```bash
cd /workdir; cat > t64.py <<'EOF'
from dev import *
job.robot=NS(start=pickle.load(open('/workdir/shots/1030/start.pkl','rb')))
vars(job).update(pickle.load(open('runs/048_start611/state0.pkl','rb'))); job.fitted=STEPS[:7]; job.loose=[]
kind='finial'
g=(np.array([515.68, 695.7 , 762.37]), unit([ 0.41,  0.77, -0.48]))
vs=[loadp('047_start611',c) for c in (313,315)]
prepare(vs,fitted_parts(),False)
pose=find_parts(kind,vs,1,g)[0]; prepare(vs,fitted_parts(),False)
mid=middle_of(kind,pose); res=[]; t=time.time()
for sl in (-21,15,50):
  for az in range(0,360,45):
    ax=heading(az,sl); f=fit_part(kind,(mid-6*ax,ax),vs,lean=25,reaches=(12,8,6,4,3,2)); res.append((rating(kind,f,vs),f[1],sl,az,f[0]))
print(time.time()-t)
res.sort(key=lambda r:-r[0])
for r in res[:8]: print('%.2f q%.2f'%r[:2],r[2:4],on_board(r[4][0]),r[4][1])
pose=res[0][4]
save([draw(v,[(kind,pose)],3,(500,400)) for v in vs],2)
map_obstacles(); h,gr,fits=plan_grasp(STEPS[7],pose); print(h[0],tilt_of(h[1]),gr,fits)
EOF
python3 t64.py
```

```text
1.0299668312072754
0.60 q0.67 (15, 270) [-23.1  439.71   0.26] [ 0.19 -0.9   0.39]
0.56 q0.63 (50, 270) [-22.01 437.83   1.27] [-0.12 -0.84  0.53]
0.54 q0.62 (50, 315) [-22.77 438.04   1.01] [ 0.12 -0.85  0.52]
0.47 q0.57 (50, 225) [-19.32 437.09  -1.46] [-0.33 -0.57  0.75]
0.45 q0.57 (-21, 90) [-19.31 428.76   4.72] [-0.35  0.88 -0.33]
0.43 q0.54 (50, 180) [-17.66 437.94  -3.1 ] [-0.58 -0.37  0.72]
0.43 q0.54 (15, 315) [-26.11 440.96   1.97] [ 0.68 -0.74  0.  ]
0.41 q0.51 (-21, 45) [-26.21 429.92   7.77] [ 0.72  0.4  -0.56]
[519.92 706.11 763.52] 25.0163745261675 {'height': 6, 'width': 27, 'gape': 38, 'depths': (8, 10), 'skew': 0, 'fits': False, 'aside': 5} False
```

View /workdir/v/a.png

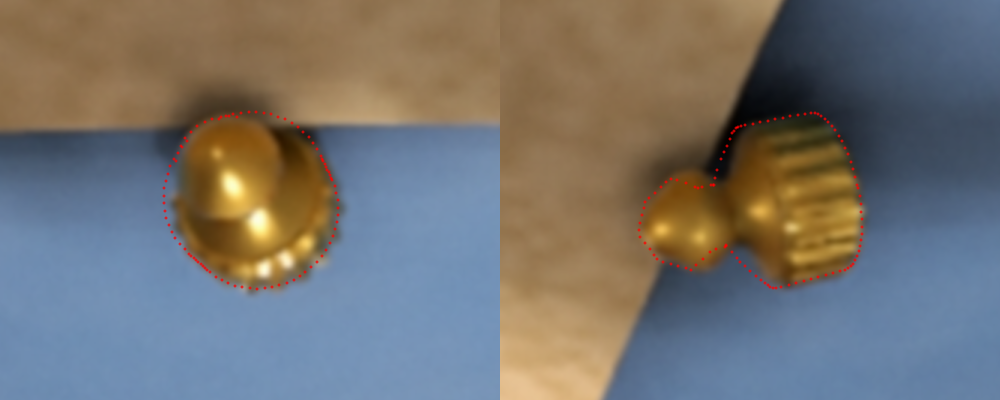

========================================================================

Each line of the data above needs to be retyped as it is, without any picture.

```bash
cd /workdir; cat > t64.py <<'EOF'
from dev import *
job.robot=NS(start=pickle.load(open('/workdir/shots/1030/start.pkl','rb')))
vars(job).update(pickle.load(open('runs/048_start611/state0.pkl','rb'))); job.fitted=STEPS[:7]; job.loose=[]
kind='finial'
g=(np.array([515.68, 695.7 , 762.37]), unit([ 0.41,  0.77, -0.48]))
vs=[loadp('047_start611',c) for c in (313,315)]
prepare(vs,fitted_parts(),False)
pose=find_parts(kind,vs,1,g)[0]; prepare(vs,fitted_parts(),False)
mid=middle_of(kind,pose); res=[]; t=time.time()
for sl in (-21,15,50):
  for az in range(0,360,45):
    ax=heading(az,sl); f=fit_part(kind,(mid-6*ax,ax),vs,lean=25,reaches=(12,8,6,4,3,2)); res.append((rating(kind,f,vs),f[1],sl,az,f[0]))
print(time.time()-t)
res.sort(key=lambda r:-r[0])
for r in res[:8]: print('%.2f q%.2f'%r[:2],r[2:4],on_board(r[4][0]),r[4][1])
pose=res[0][4]
save([draw(v,[(kind,pose)],3,(500,400)) for v in vs],2)
map_obstacles(); h,gr,fits=plan_grasp(STEPS[7],pose); print(h[0],tilt_of(h[1]),gr,fits)
EOF
python3 t64.py
```

```text
1.0299668312072754
0.60 q0.67 (15, 270) [-23.1  439.71   0.26] [ 0.19 -0.9   0.39]
0.56 q0.63 (50, 270) [-22.01 437.83   1.27] [-0.12 -0.84  0.53]
0.54 q0.62 (50, 315) [-22.77 438.04   1.01] [ 0.12 -0.85  0.52]
0.47 q0.57 (50, 225) [-19.32 437.09  -1.46] [-0.33 -0.57  0.75]
0.45 q0.57 (-21, 90) [-19.31 428.76   4.72] [-0.35  0.88 -0.33]
0.43 q0.54 (50, 180) [-17.66 437.94  -3.1 ] [-0.58 -0.37  0.72]
0.43 q0.54 (15, 315) [-26.11 440.96   1.97] [ 0.68 -0.74  0.  ]
0.41 q0.51 (-21, 45) [-26.21 429.92   7.77] [ 0.72  0.4  -0.56]
[519.92 706.11 763.52] 25.0163745261675 {'height': 6, 'width': 27, 'gape': 38, 'depths': (8, 10), 'skew': 0, 'fits': False, 'aside': 5} False
```

View /workdir/v/a.png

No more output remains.